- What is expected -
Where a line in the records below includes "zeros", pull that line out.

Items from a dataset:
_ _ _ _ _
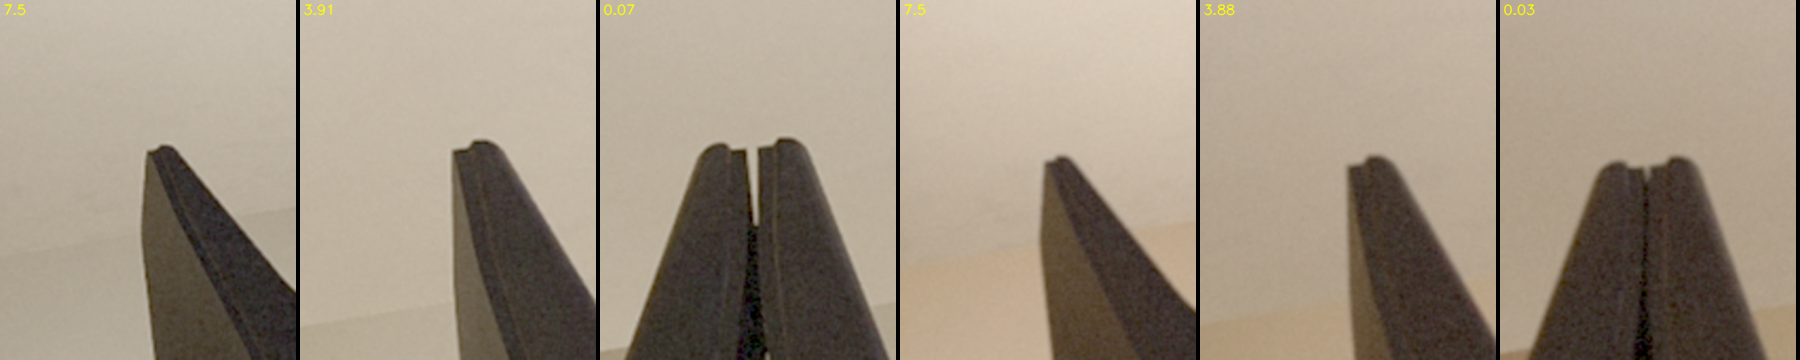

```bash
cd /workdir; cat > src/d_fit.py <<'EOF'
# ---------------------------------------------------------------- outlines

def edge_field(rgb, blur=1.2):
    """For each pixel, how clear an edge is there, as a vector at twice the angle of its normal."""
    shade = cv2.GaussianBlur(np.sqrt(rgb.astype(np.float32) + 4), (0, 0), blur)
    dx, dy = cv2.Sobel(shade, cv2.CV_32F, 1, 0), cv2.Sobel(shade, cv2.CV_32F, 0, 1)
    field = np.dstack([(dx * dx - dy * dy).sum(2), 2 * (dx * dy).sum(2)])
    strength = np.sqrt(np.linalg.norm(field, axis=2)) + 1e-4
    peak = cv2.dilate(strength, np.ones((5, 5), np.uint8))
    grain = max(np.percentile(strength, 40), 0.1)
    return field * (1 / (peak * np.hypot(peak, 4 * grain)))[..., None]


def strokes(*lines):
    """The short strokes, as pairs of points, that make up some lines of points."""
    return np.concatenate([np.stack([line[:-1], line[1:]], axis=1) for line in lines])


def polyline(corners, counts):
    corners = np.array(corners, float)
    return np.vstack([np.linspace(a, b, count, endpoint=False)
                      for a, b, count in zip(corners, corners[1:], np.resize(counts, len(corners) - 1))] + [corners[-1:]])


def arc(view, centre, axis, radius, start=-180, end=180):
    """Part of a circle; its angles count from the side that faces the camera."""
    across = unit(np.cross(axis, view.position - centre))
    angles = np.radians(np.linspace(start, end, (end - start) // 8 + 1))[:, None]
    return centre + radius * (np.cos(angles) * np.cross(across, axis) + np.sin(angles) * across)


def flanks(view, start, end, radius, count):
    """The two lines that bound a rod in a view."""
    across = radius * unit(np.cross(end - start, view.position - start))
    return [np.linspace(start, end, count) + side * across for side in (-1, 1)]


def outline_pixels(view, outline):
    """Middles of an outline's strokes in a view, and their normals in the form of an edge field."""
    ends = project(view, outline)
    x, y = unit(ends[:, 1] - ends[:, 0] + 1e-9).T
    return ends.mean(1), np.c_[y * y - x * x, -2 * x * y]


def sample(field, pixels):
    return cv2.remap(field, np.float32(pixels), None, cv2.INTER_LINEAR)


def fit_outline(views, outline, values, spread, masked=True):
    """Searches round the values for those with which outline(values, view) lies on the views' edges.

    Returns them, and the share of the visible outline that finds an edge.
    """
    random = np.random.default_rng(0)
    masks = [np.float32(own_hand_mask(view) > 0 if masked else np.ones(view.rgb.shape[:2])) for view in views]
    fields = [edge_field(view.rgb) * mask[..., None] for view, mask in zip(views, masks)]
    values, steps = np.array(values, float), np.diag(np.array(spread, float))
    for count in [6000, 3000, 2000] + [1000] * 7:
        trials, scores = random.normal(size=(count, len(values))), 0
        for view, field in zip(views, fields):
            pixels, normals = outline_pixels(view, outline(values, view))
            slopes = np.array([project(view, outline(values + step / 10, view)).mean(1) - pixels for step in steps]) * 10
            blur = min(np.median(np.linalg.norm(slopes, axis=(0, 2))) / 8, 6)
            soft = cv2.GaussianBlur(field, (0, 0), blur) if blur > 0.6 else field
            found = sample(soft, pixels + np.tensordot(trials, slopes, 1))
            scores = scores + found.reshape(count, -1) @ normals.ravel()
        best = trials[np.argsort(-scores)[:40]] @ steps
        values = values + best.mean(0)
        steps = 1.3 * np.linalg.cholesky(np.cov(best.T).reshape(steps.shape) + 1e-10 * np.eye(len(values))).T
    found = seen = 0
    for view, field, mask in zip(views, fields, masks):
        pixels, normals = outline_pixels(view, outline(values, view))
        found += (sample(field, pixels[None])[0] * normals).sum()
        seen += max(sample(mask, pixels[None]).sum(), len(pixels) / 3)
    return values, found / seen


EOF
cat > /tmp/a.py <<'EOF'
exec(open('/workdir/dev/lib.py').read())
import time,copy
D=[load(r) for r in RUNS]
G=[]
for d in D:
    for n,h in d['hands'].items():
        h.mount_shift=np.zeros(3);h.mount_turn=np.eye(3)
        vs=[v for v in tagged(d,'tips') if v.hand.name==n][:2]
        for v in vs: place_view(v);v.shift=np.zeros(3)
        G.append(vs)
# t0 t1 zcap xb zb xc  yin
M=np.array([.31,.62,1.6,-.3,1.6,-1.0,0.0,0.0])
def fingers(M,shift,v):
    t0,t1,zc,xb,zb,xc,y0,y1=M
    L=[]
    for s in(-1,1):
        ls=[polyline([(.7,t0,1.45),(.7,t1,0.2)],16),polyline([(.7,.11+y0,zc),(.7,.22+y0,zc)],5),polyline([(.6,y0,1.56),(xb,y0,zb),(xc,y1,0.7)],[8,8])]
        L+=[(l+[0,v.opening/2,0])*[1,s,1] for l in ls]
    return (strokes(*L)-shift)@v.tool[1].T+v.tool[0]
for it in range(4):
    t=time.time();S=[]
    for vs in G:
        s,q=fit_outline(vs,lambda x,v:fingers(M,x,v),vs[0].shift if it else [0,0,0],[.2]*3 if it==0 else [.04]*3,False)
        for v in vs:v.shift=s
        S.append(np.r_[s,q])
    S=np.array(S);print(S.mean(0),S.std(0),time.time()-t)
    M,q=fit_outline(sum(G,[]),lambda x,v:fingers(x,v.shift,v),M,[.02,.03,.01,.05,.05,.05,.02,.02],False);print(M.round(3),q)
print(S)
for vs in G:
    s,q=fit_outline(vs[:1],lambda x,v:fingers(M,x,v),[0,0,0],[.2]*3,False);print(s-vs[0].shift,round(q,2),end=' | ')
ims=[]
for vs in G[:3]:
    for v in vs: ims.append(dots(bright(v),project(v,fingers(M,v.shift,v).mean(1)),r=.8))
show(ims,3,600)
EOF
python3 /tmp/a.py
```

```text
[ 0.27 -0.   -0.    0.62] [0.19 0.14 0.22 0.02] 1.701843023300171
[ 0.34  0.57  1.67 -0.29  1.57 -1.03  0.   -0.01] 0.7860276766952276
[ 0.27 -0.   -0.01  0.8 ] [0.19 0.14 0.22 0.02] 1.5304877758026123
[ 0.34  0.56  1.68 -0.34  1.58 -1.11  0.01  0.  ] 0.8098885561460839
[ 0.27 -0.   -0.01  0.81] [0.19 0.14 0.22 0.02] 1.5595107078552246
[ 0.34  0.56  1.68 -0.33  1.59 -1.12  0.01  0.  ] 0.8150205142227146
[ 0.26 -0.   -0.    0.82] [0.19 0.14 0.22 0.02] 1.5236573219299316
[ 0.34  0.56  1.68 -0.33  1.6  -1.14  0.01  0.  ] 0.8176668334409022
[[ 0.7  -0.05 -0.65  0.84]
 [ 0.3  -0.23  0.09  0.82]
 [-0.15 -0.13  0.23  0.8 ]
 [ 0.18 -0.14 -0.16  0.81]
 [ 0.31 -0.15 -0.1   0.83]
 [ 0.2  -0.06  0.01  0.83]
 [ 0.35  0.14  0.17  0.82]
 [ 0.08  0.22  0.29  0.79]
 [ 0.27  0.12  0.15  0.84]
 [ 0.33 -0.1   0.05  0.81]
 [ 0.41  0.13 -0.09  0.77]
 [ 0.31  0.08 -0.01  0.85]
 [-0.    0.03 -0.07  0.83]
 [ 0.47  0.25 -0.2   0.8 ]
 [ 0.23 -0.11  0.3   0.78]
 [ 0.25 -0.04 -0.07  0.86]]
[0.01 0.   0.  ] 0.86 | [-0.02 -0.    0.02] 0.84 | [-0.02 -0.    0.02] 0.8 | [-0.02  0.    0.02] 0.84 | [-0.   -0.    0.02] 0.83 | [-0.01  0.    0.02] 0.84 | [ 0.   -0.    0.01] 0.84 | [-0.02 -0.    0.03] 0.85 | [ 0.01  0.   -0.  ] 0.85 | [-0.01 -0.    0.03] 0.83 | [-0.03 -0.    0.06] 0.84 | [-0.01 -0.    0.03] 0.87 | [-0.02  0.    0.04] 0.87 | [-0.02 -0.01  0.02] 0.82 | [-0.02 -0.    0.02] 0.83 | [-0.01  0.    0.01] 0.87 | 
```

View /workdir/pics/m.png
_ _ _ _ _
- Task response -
        h.mount_shift=np.zeros(3);h.mount_turn=np.eye(3)
        for v in vs: place_view(v);v.shift=np.zeros(3)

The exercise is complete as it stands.